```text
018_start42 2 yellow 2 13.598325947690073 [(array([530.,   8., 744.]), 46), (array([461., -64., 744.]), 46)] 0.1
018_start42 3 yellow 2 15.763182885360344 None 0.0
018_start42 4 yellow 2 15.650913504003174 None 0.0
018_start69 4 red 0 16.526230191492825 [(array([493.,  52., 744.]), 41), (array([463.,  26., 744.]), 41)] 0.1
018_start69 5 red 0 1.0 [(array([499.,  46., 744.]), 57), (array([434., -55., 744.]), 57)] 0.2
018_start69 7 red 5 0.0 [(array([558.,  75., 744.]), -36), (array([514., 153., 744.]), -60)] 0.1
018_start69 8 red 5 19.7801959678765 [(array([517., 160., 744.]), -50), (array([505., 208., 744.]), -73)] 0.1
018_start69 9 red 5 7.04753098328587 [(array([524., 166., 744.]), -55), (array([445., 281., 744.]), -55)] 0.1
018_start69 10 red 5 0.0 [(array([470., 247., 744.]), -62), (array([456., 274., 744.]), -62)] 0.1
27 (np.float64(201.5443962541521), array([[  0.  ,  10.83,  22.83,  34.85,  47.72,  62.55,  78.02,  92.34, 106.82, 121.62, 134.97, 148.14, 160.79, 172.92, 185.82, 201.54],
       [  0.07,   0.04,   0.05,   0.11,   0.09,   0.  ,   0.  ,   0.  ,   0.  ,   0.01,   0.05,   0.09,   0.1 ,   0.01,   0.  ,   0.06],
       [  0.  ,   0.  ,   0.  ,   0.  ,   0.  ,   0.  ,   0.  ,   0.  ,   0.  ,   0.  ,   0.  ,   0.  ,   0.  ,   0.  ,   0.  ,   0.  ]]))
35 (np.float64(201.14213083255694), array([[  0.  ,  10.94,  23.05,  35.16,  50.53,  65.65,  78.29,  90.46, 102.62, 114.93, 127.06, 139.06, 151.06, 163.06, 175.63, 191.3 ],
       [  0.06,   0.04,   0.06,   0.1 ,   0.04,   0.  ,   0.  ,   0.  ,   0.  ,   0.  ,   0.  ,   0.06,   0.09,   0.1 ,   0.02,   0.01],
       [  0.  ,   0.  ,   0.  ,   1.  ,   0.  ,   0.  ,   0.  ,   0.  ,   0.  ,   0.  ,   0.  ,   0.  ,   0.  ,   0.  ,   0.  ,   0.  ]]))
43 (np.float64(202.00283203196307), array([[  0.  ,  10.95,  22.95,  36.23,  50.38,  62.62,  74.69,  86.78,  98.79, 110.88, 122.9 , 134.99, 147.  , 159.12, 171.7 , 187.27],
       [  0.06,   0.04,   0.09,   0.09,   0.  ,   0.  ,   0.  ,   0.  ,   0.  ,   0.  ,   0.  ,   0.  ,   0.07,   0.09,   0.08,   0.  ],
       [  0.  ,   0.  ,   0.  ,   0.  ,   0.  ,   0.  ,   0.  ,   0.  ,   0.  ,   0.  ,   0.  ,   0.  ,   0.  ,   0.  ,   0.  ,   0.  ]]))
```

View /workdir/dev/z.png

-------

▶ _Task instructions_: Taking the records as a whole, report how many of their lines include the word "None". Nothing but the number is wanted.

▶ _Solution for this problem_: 2